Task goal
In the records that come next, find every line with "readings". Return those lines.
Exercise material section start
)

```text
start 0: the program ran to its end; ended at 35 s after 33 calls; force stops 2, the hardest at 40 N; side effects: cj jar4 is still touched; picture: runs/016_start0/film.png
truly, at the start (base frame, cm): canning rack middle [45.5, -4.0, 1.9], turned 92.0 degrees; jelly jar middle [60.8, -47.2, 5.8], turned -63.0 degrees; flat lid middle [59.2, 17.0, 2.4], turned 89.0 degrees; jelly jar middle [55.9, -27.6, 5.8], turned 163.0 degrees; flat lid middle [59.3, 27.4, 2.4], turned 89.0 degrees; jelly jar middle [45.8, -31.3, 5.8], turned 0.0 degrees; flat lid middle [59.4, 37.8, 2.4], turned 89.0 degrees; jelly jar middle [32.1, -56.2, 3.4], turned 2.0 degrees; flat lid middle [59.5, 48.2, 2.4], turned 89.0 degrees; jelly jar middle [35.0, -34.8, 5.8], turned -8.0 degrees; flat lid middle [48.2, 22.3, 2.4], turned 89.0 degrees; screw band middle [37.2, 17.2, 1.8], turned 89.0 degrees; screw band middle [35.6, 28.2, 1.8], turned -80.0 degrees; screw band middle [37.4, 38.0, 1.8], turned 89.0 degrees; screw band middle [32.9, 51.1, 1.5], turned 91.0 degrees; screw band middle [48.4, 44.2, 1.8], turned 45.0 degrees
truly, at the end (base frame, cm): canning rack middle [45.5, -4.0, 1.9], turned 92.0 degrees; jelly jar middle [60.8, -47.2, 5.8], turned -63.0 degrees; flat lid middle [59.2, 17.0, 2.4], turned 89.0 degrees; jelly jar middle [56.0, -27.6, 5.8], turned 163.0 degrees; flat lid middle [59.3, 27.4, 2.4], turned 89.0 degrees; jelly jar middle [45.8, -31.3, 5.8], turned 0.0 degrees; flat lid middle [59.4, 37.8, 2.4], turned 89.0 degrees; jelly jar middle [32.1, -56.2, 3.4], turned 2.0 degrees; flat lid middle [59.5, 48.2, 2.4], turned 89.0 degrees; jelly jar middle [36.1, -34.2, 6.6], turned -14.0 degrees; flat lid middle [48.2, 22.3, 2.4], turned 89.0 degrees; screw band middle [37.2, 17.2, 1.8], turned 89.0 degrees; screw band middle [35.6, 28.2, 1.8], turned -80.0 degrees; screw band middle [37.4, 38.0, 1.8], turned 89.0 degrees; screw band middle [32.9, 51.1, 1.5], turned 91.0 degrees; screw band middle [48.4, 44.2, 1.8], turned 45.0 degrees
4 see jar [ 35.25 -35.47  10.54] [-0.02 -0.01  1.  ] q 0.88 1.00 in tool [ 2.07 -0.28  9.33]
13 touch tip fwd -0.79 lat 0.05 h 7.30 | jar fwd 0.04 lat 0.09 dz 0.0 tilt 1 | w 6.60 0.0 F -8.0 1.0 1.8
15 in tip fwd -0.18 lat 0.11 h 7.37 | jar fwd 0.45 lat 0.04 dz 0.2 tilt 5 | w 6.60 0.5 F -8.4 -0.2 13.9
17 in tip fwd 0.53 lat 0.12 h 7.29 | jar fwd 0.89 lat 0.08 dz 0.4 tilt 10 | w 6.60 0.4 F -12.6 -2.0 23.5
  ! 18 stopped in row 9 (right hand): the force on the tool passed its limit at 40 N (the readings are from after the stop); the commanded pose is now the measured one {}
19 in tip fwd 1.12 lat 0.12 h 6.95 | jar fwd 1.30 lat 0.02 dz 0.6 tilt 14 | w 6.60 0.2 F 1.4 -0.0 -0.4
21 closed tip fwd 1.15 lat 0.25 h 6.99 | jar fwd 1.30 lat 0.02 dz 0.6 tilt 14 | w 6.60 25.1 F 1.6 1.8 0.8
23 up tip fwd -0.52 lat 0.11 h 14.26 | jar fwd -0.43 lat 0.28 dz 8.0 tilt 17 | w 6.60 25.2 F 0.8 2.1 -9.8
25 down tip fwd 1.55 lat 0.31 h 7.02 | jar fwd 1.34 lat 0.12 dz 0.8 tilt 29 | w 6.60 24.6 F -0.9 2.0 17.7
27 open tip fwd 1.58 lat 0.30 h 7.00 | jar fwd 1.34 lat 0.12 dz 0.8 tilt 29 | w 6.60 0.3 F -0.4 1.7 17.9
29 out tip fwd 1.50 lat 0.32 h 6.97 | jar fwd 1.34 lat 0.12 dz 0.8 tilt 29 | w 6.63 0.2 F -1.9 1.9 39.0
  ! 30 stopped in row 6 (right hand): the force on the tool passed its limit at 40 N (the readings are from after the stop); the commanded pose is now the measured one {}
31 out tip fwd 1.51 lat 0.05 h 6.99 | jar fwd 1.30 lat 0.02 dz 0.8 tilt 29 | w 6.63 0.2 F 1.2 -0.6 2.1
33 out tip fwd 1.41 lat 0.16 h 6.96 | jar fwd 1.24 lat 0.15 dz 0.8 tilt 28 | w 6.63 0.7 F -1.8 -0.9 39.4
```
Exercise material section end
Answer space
  ! 18 stopped in row 9 (right hand): the force on the tool passed its limit at 40 N (the readings are from after the stop); the commanded pose is now the measured one {}
  ! 30 stopped in row 6 (right hand): the force on the tool passed its limit at 40 N (the readings are from after the stop); the commanded pose is now the measured one {}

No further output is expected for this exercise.